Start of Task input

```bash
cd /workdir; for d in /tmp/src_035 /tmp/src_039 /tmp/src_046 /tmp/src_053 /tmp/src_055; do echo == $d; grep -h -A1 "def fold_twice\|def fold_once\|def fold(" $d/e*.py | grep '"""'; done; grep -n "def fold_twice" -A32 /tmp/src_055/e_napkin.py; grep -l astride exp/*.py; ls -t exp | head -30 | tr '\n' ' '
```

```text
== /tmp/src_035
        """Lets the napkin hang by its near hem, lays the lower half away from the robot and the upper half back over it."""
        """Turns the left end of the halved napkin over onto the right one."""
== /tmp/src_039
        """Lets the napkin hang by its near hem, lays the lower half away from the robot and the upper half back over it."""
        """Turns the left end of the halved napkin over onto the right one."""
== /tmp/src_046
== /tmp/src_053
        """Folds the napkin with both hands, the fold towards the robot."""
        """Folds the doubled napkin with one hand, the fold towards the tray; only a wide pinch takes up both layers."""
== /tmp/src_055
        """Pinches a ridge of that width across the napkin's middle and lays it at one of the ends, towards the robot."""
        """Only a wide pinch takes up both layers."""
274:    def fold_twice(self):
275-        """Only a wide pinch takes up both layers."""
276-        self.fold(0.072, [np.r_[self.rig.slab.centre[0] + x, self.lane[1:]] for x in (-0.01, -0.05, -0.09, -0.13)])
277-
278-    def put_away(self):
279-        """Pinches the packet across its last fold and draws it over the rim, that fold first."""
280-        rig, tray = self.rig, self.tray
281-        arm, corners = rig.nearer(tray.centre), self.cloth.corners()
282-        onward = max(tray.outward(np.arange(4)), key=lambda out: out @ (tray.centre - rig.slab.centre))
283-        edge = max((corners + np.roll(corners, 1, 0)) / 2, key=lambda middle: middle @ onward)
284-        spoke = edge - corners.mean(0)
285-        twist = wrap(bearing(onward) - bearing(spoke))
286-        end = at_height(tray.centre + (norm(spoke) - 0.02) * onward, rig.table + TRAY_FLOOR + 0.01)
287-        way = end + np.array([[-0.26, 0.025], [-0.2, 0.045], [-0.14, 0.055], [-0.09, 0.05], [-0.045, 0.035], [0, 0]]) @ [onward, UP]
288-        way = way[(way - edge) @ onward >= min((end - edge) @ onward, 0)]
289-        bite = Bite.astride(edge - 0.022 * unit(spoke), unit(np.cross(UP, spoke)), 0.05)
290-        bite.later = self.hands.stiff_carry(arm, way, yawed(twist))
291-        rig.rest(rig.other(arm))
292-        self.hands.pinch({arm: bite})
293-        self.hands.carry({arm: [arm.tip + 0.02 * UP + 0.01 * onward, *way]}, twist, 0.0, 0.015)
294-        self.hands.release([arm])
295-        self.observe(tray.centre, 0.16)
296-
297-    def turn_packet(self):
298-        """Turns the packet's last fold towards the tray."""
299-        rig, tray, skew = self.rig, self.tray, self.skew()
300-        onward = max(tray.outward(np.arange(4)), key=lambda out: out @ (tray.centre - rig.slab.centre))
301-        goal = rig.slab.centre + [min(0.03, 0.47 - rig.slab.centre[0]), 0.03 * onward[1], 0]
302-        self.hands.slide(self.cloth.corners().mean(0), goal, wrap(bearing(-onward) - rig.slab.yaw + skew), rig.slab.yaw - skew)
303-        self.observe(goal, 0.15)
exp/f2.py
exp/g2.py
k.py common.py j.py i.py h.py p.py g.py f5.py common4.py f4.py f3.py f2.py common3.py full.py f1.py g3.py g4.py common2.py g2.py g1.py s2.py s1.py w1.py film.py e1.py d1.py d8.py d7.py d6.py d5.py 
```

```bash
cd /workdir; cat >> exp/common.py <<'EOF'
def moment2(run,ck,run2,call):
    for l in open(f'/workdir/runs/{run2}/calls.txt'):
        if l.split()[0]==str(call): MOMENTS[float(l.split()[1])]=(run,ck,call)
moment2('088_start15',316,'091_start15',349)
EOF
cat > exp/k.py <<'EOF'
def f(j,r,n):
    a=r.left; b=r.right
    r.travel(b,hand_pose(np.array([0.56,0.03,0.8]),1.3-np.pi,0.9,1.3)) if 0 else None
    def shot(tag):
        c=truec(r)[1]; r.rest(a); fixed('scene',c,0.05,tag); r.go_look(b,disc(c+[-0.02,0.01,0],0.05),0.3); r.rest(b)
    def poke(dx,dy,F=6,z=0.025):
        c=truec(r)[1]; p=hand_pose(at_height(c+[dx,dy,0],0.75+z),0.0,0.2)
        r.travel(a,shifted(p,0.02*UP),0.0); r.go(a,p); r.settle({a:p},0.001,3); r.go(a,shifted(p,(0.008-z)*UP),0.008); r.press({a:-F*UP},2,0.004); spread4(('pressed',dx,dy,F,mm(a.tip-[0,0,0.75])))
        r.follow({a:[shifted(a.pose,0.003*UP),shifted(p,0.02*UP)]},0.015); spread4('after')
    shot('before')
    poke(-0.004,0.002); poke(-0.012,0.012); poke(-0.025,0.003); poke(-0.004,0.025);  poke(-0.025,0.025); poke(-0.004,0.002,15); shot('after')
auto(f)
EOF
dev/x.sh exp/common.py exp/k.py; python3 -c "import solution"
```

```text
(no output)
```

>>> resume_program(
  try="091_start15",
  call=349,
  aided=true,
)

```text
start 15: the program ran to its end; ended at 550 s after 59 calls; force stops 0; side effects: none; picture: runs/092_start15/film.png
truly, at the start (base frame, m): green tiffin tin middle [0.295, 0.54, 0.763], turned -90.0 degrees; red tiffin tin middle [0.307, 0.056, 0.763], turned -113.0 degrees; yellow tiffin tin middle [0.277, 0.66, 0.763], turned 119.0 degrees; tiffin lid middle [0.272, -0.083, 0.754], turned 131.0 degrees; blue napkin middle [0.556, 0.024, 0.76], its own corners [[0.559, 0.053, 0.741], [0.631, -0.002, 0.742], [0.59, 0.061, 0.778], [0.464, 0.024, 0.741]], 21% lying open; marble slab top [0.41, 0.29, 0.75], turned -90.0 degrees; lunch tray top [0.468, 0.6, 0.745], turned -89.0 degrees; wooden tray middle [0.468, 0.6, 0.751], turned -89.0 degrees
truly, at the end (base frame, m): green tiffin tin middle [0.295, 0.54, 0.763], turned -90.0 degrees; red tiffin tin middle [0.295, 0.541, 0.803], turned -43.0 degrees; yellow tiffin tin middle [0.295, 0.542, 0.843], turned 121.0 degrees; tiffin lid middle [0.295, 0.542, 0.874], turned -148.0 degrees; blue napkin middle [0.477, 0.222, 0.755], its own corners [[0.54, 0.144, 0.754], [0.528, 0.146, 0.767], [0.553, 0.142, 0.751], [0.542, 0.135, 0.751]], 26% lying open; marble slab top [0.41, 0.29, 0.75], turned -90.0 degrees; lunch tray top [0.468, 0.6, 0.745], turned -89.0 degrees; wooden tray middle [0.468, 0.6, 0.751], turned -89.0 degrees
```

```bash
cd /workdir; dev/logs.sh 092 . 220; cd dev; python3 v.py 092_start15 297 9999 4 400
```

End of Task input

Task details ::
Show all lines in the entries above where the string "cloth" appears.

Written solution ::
281-        arm, corners = rig.nearer(tray.centre), self.cloth.corners()
302-        self.hands.slide(self.cloth.corners().mean(0), goal, wrap(bearing(-onward) - rig.slab.yaw + skew), rig.slab.yaw - skew)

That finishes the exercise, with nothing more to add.